Introduction

Bacillus thuringiensis is a Gram-positive spore-forming bacterium that shows high-insecticidal activity and produces crystalline protein inclusions during sporulation. To date, over 100 crystal proteins have been identified from different strains of B. thuringiensis. The majority of these proteins are Cry proteins, which are especially toxic to lepidopterans, dipterans, coleopterans, hymenoptera, and even nematodes [11, 16]. Cry1Ac is expressed as a 130 kDa rhombic crystalline protoxin which has potent toxicity against lepidopteran insects while not animals.

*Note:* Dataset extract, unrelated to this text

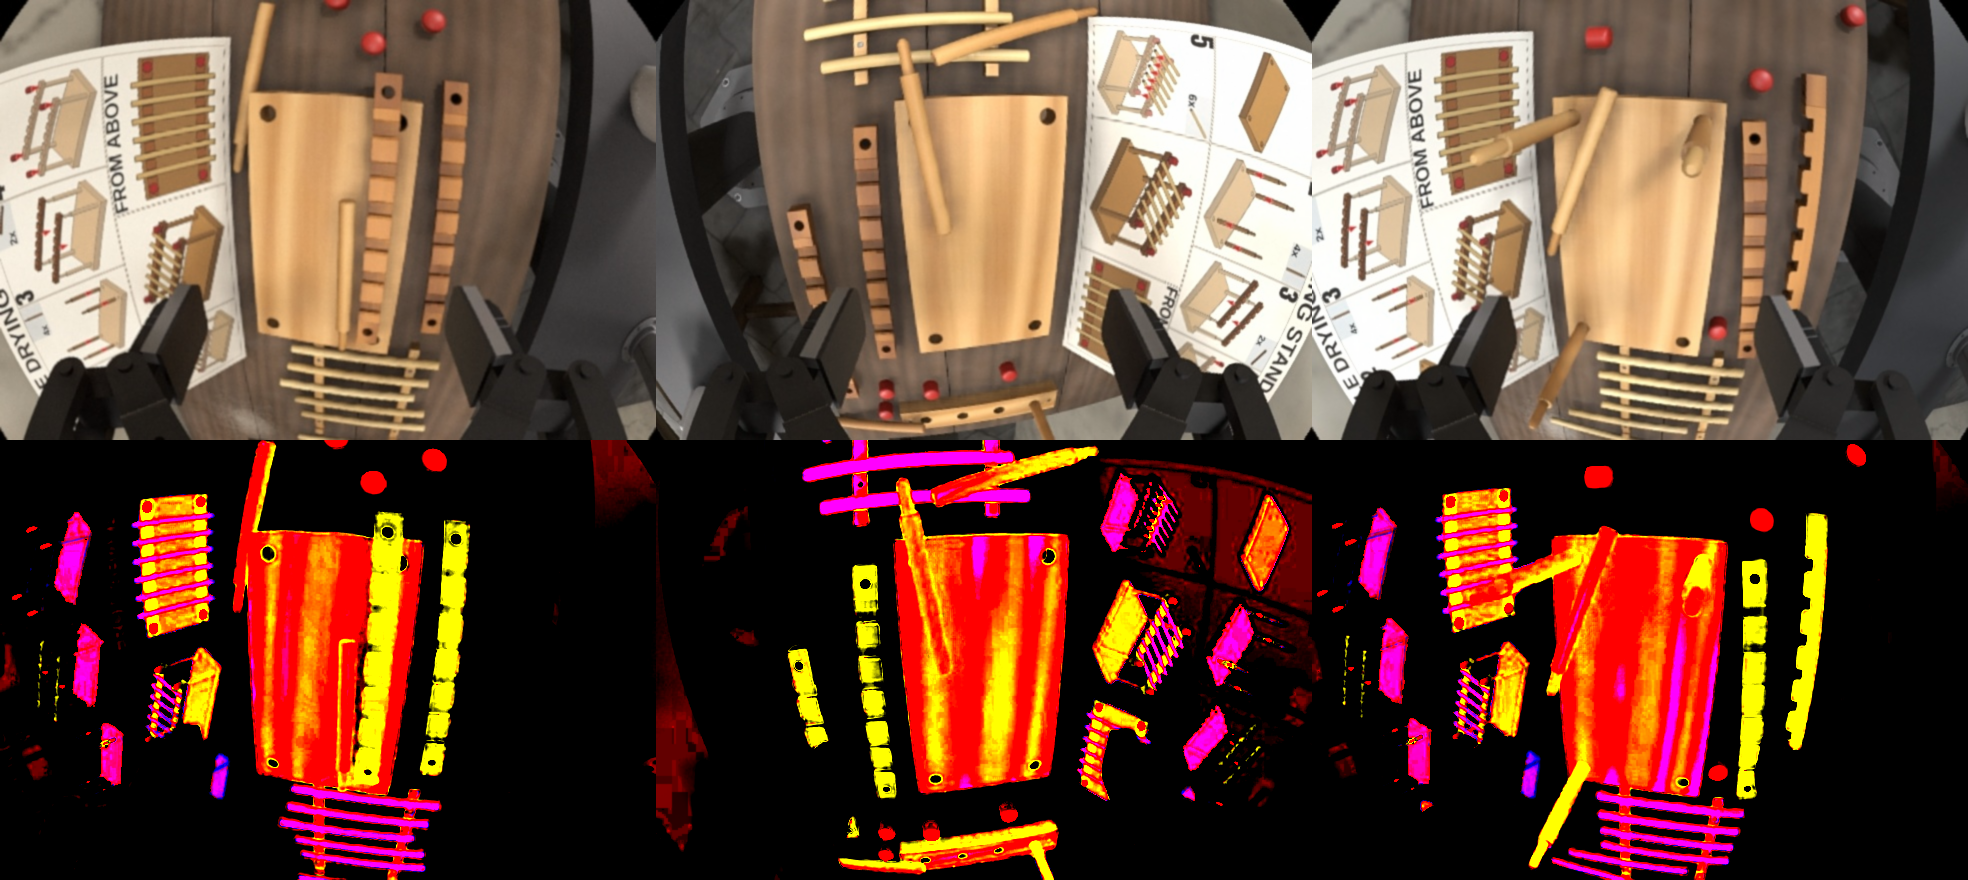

The protoxin was processed into a 60 kDa toxin by midgut proteases after ingestion by insects. The activated toxin binds to specific receptors on the brush border membrane of gut epithelial cells and generates pores by inserting into the membrane, leading to cell death by osmotic shock and, eventually, insect mortality [3].

Several means to enhance the toxicity of Cry1Ac, such as site-directed mutagenesis, application of synergetic substances [4, 14], co-expression, or fused expression with other anti-insect proteins [5, 10], have been investigated. Previous report showed that the toxicity of Cry1Ac to the larvae of Spodoptera exigua was elevated about fivefold after fusion with spider neurotoxin ω-ACTX-Hv1a [6]. Compared with wild Cry1Ac, fused expression of Cry1Ac with the neurotoxin huwentoxin-I from the venom of the Chinese bird spider (Selenocosmia huwena) showed higher toxicity against the third instar larvae of Plutella xylostella [17].

The venoms of sea anemones contain many peptide toxins acting on ion channels. Among these toxins, site-3 voltage-gated Na+ channel peptide toxins have been extensively studied. To date, more than 50 Na+ channel peptide toxins have been identified [12]. Av3 (previously named ATX-III) is one of the three short peptide toxins first isolated from the venom of sea anemone Anemonia viridis (previously named Anemonia sulcata) [1]. It is a type III toxin composed of 27 amino acids with three disulfide bonds and has shown to be active on crustaceans, blowfly larvae, and cockroaches but inactive in mammals. It inhibits the inactivation process of the voltage-gated sodium channel by binding to receptor site-3 [7, 8].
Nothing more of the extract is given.